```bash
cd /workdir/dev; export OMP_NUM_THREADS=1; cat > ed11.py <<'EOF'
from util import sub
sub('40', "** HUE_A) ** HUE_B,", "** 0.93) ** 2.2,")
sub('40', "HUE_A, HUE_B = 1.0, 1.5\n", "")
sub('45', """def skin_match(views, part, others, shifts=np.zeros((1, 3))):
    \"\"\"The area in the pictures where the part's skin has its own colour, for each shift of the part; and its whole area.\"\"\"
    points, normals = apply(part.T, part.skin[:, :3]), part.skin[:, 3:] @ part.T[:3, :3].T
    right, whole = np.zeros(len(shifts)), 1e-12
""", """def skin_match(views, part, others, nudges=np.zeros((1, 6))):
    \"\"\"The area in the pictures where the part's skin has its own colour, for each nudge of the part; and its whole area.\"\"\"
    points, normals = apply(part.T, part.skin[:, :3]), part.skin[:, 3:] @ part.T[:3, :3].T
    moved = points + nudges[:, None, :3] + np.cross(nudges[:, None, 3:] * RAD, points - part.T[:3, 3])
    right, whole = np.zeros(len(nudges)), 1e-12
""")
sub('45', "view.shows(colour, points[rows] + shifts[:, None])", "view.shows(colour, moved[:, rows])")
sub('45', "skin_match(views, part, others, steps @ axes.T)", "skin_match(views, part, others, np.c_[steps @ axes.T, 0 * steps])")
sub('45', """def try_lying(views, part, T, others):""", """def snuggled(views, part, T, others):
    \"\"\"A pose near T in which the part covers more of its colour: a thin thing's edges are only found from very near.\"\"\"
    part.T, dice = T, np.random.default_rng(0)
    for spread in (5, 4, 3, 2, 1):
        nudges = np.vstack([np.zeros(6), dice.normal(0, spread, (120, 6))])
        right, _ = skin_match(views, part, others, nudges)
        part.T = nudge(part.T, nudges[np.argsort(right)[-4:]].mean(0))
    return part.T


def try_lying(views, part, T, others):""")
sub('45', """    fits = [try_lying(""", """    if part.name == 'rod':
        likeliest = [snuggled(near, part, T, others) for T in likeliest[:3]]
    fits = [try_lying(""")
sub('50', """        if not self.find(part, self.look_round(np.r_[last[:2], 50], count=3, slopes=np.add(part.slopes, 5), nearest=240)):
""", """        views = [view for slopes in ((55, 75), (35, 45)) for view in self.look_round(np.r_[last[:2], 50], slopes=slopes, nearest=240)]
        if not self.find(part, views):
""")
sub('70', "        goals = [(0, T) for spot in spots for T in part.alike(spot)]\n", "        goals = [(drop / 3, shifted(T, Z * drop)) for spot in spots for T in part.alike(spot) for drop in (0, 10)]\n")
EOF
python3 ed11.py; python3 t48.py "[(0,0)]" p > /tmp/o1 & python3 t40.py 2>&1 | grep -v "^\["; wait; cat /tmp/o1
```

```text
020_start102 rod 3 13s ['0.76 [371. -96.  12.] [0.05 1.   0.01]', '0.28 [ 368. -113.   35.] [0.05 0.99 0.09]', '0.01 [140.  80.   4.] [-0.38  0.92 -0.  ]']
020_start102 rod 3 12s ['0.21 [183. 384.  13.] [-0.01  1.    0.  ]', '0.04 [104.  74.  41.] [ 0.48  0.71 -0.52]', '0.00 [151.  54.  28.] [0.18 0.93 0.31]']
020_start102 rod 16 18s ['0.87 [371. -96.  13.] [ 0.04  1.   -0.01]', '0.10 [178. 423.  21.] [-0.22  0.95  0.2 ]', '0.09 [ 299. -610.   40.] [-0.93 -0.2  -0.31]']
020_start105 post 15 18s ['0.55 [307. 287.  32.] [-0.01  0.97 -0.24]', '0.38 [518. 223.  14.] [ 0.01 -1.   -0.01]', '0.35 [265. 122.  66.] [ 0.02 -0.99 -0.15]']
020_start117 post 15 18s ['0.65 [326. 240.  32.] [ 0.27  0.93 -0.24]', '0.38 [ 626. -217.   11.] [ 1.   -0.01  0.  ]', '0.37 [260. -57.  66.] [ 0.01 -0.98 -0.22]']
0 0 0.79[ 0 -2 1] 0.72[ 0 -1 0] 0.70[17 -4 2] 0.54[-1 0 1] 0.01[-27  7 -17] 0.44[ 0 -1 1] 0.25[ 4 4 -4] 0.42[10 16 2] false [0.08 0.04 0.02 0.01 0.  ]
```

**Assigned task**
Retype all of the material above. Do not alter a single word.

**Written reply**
```bash
cd /workdir/dev; export OMP_NUM_THREADS=1; cat > ed11.py <<'EOF'
from util import sub
sub('40', "** HUE_A) ** HUE_B,", "** 0.93) ** 2.2,")
sub('40', "HUE_A, HUE_B = 1.0, 1.5\n", "")
sub('45', """def skin_match(views, part, others, shifts=np.zeros((1, 3))):
    \"\"\"The area in the pictures where the part's skin has its own colour, for each shift of the part; and its whole area.\"\"\"
    points, normals = apply(part.T, part.skin[:, :3]), part.skin[:, 3:] @ part.T[:3, :3].T
    right, whole = np.zeros(len(shifts)), 1e-12
""", """def skin_match(views, part, others, nudges=np.zeros((1, 6))):
    \"\"\"The area in the pictures where the part's skin has its own colour, for each nudge of the part; and its whole area.\"\"\"
    points, normals = apply(part.T, part.skin[:, :3]), part.skin[:, 3:] @ part.T[:3, :3].T
    moved = points + nudges[:, None, :3] + np.cross(nudges[:, None, 3:] * RAD, points - part.T[:3, 3])
    right, whole = np.zeros(len(nudges)), 1e-12
""")
sub('45', "view.shows(colour, points[rows] + shifts[:, None])", "view.shows(colour, moved[:, rows])")
sub('45', "skin_match(views, part, others, steps @ axes.T)", "skin_match(views, part, others, np.c_[steps @ axes.T, 0 * steps])")
sub('45', """def try_lying(views, part, T, others):""", """def snuggled(views, part, T, others):
    \"\"\"A pose near T in which the part covers more of its colour: a thin thing's edges are only found from very near.\"\"\"
    part.T, dice = T, np.random.default_rng(0)
    for spread in (5, 4, 3, 2, 1):
        nudges = np.vstack([np.zeros(6), dice.normal(0, spread, (120, 6))])
        right, _ = skin_match(views, part, others, nudges)
        part.T = nudge(part.T, nudges[np.argsort(right)[-4:]].mean(0))
    return part.T


def try_lying(views, part, T, others):""")
sub('45', """    fits = [try_lying(""", """    if part.name == 'rod':
        likeliest = [snuggled(near, part, T, others) for T in likeliest[:3]]
    fits = [try_lying(""")
sub('50', """        if not self.find(part, self.look_round(np.r_[last[:2], 50], count=3, slopes=np.add(part.slopes, 5), nearest=240)):
""", """        views = [view for slopes in ((55, 75), (35, 45)) for view in self.look_round(np.r_[last[:2], 50], slopes=slopes, nearest=240)]
        if not self.find(part, views):
""")
sub('70', "        goals = [(0, T) for spot in spots for T in part.alike(spot)]\n", "        goals = [(drop / 3, shifted(T, Z * drop)) for spot in spots for T in part.alike(spot) for drop in (0, 10)]\n")
EOF
python3 ed11.py; python3 t48.py "[(0,0)]" p > /tmp/o1 & python3 t40.py 2>&1 | grep -v "^\["; wait; cat /tmp/o1
```

```text
020_start102 rod 3 13s ['0.76 [371. -96.  12.] [0.05 1.   0.01]', '0.28 [ 368. -113.   35.] [0.05 0.99 0.09]', '0.01 [140.  80.   4.] [-0.38  0.92 -0.  ]']
020_start102 rod 3 12s ['0.21 [183. 384.  13.] [-0.01  1.    0.  ]', '0.04 [104.  74.  41.] [ 0.48  0.71 -0.52]', '0.00 [151.  54.  28.] [0.18 0.93 0.31]']
020_start102 rod 16 18s ['0.87 [371. -96.  13.] [ 0.04  1.   -0.01]', '0.10 [178. 423.  21.] [-0.22  0.95  0.2 ]', '0.09 [ 299. -610.   40.] [-0.93 -0.2  -0.31]']
020_start105 post 15 18s ['0.55 [307. 287.  32.] [-0.01  0.97 -0.24]', '0.38 [518. 223.  14.] [ 0.01 -1.   -0.01]', '0.35 [265. 122.  66.] [ 0.02 -0.99 -0.15]']
020_start117 post 15 18s ['0.65 [326. 240.  32.] [ 0.27  0.93 -0.24]', '0.38 [ 626. -217.   11.] [ 1.   -0.01  0.  ]', '0.37 [260. -57.  66.] [ 0.01 -0.98 -0.22]']
0 0 0.79[ 0 -2 1] 0.72[ 0 -1 0] 0.70[17 -4 2] 0.54[-1 0 1] 0.01[-27  7 -17] 0.44[ 0 -1 1] 0.25[ 4 4 -4] 0.42[10 16 2] false [0.08 0.04 0.02 0.01 0.  ]
```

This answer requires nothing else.